As soon as the sun came up, I called, and you guessed it, GOBBLES!  These birds were not coming to the blind. We had a hen poke around for quite a while, and literally was brushing her feathers on the blind.  We were in a Primos Surround Double Bull Blind, and it was awesome to watch her.  

I mentioned I set the blind up in not the best spot, well, let’s multiply that by two.  I also set the blind up, 15 feet from a wood pile.  You know what’s in wood piles, snakes.  Jeanine heard them first.  In the silence of a hunt, when a snake slithers through the grass in front of your blind, it might as well be a freight train.  There was a 3 feet long black snake looking straight at us.  I stomped on the ground and it slithered back to the wood pile, where his buddies had their heads poking up.  Once again, I was disappointed in myself for not making this experience pleasant for Jeanine.

I had such high expectations for this hunt.  I wanted it to be the perfect for her.  Even though personally, I enjoyed the experience of being out and hunting; it was overshadowed with feeling  like I had failed to provide Jeanine with the best experience.  It wasn’t until I read Jeanine’s blog about her hunt, that realized, she really enjoyed herself, too.

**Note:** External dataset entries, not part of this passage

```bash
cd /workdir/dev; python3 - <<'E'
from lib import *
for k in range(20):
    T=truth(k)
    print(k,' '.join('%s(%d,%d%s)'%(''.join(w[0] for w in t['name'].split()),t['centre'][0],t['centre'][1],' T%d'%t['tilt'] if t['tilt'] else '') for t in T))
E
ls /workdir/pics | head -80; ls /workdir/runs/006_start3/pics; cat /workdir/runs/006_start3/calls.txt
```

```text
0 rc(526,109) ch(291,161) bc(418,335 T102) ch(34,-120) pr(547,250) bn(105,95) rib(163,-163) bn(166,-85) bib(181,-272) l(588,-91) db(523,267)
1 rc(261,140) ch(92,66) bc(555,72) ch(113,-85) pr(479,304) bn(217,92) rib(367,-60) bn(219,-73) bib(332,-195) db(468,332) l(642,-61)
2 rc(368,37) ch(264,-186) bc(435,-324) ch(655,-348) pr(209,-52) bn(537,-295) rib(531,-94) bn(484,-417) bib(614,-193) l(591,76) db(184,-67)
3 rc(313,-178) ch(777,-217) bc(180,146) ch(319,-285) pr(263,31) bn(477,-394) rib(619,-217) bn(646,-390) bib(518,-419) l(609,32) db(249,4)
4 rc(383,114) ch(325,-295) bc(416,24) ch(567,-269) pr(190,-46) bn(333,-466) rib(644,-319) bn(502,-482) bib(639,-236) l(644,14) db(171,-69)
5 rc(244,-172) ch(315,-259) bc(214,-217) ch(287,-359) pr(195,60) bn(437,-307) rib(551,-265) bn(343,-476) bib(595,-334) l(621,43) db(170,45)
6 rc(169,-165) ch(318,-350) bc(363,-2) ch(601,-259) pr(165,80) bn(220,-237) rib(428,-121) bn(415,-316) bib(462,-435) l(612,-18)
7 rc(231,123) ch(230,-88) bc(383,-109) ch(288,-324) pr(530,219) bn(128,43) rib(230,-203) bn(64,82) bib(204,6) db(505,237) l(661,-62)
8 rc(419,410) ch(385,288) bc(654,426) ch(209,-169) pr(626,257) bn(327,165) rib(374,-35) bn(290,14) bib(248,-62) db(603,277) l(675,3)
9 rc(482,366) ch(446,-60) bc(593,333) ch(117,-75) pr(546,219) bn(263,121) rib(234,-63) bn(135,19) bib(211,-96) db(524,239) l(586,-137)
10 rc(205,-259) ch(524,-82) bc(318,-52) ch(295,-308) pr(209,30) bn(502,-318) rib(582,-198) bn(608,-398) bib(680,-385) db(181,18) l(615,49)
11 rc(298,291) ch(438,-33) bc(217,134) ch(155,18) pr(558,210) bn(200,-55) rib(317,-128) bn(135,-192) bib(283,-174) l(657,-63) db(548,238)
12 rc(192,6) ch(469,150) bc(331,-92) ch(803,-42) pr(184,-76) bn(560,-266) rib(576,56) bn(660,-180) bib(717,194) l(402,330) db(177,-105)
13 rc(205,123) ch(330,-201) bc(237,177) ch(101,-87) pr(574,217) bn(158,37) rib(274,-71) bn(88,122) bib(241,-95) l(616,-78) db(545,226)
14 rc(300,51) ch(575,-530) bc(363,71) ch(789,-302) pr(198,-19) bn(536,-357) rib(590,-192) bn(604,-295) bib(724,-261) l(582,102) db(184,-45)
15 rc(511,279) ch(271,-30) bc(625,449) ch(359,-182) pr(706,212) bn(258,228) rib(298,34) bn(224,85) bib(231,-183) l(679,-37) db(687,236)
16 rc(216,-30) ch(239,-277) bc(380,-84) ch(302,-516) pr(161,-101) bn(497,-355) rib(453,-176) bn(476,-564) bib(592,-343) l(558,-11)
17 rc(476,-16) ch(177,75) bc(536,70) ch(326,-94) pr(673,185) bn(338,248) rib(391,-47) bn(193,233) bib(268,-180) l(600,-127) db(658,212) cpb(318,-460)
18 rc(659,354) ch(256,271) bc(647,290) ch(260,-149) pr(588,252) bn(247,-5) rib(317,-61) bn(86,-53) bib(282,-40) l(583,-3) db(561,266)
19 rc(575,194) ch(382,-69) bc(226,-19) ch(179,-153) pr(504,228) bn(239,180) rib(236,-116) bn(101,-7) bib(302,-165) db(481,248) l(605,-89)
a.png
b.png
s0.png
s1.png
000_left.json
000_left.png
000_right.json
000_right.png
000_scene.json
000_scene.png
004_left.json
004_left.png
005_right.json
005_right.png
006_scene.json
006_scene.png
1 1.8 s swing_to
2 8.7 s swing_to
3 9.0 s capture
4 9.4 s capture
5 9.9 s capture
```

I had taken Jeanine coyote hunting once before.  We set up on a ridge overlooking some dog paths with beautiful scenery.  I will never forget her shear excitement and the statement she made.  She said, “Karen, if doctors could prescribe this (sitting in the nature), there would be no one on anti-depressants.”  Her blog titled, Reverence, really describes the emotion that comes from hunting.  The emotion she felt while we were on her turkey hunt.  The fact that as a new hunter, she understood the hunt is far less about harvesting an animal, and more about the experience means I did a good job of introducing her to hunting.  All that pressure I put on myself was undue.